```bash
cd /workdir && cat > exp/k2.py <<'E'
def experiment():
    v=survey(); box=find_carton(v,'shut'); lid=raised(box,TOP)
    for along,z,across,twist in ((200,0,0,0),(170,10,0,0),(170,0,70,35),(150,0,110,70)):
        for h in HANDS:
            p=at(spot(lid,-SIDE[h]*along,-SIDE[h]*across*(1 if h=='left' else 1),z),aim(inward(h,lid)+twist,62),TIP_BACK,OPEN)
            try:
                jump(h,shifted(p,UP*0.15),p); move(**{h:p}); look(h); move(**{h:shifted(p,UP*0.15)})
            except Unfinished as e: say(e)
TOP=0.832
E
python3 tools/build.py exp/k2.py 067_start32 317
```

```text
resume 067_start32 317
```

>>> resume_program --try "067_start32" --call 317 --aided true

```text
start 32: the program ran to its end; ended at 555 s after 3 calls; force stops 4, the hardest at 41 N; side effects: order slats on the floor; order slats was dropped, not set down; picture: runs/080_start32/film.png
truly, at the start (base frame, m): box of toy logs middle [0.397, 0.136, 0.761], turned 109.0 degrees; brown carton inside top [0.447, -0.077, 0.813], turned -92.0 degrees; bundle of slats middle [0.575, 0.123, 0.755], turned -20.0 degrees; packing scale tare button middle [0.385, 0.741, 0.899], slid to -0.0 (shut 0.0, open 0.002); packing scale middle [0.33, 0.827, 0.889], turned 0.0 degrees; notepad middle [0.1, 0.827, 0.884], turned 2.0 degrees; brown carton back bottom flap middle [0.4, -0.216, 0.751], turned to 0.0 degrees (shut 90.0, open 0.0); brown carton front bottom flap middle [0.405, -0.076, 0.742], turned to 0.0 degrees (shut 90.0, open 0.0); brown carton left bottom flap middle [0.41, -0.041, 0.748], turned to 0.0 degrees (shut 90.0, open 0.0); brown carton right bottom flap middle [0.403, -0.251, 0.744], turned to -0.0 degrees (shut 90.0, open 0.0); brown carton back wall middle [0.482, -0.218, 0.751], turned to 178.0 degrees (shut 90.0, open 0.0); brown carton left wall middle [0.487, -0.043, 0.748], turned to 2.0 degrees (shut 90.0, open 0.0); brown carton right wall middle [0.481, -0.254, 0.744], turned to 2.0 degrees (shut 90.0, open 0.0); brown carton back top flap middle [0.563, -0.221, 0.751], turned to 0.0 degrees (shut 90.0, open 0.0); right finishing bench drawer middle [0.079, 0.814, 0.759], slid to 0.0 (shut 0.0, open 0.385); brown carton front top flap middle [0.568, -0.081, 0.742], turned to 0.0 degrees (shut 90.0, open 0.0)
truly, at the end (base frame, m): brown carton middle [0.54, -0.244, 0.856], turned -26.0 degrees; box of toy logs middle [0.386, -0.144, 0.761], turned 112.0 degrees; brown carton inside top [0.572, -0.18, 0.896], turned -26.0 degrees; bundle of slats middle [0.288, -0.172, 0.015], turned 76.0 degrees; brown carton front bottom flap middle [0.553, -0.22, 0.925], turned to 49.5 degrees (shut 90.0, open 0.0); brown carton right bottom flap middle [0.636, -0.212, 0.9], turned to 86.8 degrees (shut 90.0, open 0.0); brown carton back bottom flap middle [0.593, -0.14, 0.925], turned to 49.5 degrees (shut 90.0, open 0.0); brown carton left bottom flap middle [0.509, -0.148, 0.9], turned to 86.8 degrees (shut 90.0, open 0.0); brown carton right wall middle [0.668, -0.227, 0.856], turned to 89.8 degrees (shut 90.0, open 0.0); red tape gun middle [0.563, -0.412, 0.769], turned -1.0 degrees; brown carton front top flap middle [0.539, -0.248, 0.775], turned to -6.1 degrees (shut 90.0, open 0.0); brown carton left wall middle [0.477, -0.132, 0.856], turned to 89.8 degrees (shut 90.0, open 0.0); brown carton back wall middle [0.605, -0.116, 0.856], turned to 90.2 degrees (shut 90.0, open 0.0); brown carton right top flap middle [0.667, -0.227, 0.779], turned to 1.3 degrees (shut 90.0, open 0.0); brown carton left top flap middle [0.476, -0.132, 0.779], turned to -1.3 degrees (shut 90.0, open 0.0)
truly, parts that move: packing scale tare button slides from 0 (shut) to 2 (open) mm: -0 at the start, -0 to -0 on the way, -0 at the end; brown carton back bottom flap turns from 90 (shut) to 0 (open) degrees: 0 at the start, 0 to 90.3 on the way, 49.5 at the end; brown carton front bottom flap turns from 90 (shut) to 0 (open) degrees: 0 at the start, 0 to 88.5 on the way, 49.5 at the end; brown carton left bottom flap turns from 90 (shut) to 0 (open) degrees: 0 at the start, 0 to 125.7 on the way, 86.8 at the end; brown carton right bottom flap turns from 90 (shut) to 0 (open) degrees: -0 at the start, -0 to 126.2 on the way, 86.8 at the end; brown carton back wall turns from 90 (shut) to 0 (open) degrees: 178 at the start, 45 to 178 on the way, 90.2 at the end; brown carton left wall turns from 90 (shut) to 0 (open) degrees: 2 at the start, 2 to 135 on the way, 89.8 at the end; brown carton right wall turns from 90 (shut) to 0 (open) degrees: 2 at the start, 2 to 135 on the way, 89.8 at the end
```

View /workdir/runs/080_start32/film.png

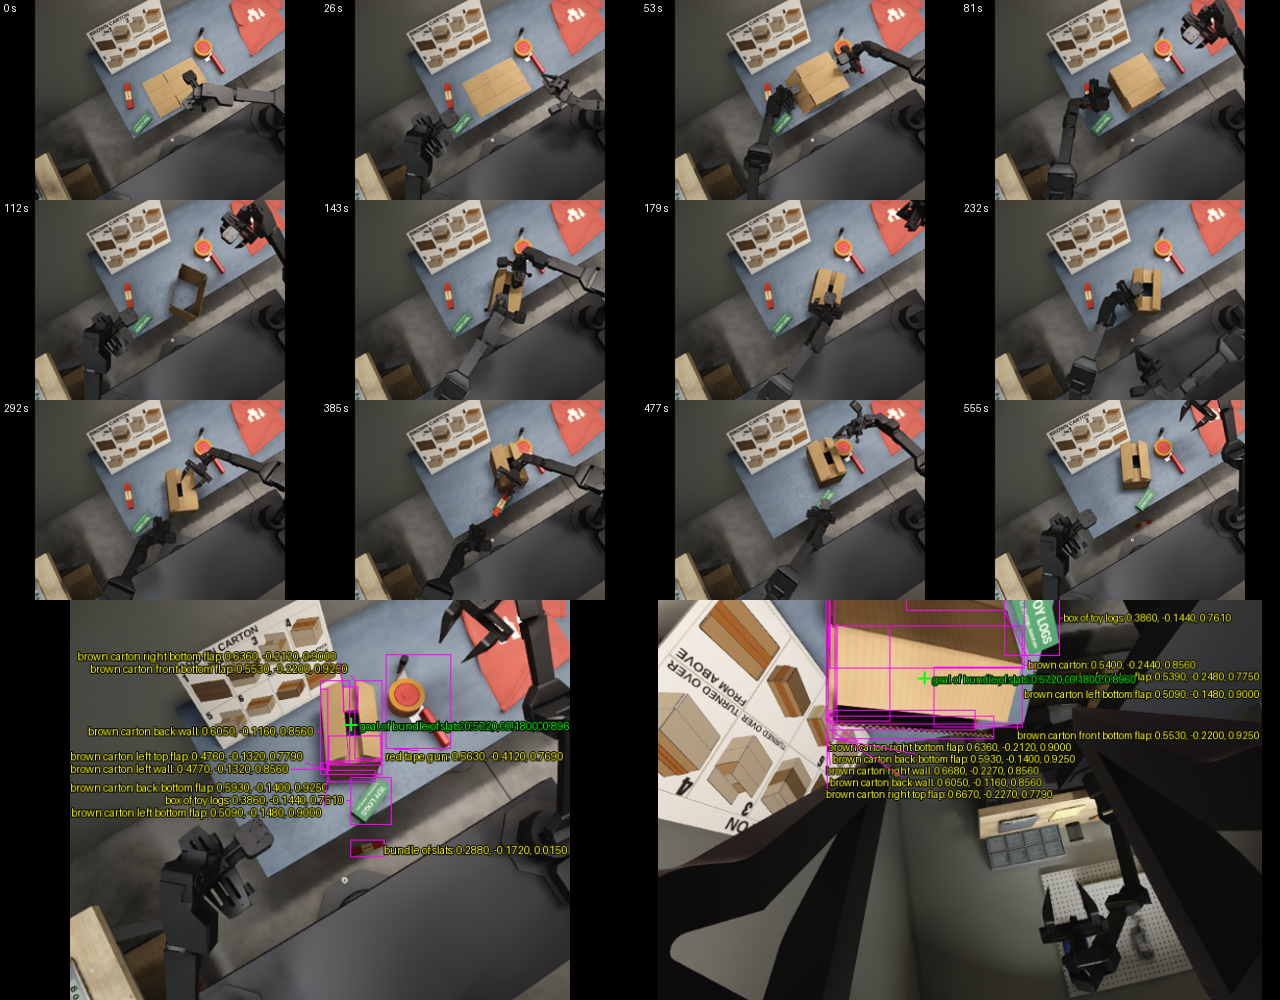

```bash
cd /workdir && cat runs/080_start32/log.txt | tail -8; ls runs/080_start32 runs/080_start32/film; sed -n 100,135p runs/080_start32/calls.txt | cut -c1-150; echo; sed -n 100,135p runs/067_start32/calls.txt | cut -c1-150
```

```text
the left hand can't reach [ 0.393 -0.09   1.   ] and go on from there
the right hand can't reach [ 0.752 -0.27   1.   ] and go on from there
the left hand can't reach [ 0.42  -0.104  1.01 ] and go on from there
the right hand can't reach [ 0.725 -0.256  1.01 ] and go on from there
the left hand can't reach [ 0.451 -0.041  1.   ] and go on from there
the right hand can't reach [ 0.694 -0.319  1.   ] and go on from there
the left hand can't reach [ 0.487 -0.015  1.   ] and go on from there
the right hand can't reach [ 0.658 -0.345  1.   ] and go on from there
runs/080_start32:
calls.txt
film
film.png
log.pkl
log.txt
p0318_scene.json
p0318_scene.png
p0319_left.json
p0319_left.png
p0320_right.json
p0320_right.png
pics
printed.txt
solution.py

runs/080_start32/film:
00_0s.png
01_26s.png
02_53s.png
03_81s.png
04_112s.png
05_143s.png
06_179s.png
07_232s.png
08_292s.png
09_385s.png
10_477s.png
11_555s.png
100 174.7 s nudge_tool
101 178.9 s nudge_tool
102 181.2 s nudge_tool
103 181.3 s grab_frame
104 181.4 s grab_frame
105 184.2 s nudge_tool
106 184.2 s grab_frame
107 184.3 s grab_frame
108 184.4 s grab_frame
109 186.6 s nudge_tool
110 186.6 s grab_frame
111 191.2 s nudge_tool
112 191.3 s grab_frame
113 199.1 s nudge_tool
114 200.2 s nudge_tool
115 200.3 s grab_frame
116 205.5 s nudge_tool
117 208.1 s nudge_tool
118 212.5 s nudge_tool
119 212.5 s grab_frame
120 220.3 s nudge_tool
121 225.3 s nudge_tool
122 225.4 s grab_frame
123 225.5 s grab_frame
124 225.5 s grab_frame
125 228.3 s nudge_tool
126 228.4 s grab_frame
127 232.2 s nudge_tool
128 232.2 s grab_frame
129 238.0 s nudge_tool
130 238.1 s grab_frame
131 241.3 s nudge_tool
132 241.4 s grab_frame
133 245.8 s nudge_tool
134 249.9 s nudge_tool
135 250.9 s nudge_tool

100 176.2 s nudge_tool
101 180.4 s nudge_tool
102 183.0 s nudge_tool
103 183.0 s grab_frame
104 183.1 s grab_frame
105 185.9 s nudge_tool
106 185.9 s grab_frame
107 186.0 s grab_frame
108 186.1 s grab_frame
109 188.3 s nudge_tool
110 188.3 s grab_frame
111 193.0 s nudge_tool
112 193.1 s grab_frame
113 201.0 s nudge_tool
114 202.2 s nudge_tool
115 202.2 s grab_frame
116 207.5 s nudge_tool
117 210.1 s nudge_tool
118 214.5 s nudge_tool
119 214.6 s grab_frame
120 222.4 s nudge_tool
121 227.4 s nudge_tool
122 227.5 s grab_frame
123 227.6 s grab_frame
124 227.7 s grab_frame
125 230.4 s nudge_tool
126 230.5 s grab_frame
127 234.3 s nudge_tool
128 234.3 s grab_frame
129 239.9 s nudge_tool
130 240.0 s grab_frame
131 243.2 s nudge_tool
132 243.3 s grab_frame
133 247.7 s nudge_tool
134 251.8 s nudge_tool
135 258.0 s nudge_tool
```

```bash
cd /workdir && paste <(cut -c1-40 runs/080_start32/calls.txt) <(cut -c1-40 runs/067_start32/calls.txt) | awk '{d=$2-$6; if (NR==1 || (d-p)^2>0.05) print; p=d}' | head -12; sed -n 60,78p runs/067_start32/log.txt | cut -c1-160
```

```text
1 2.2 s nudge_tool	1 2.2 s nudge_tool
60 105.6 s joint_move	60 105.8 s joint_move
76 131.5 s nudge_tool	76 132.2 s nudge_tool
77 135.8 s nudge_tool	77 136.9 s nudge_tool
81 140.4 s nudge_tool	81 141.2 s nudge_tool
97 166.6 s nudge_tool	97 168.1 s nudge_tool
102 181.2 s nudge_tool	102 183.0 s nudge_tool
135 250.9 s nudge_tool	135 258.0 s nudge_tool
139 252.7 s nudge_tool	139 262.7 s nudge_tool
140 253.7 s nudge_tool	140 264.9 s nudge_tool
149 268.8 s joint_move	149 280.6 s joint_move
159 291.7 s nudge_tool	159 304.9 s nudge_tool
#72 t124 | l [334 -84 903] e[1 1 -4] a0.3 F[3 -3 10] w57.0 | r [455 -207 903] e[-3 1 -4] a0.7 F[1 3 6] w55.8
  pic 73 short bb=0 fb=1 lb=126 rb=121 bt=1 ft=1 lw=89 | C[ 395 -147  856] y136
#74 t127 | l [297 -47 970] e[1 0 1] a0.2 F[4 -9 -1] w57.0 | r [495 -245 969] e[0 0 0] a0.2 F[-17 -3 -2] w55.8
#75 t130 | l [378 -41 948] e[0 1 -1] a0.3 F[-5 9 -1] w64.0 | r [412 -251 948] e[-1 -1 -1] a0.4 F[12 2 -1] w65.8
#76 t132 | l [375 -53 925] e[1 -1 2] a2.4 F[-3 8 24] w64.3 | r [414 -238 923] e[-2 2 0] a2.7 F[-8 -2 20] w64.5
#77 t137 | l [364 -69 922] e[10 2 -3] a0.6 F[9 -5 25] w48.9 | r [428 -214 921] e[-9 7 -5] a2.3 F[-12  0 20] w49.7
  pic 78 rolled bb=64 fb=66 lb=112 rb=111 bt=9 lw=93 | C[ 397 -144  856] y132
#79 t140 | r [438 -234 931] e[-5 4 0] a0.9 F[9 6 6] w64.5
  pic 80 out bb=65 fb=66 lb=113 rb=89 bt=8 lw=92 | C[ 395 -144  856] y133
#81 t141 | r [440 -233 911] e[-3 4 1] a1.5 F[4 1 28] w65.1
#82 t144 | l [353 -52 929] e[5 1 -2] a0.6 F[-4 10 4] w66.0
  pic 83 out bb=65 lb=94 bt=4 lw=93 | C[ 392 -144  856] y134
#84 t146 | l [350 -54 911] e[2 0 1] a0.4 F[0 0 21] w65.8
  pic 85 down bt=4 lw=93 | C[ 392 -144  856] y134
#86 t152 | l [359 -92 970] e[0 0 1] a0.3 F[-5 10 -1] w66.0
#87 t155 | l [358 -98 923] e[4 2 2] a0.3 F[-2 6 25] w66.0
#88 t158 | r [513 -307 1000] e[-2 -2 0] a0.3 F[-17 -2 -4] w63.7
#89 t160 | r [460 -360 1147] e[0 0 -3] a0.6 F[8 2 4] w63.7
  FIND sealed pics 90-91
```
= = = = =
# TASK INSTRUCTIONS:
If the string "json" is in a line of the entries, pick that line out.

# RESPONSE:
p0318_scene.json
p0319_left.json
p0320_right.json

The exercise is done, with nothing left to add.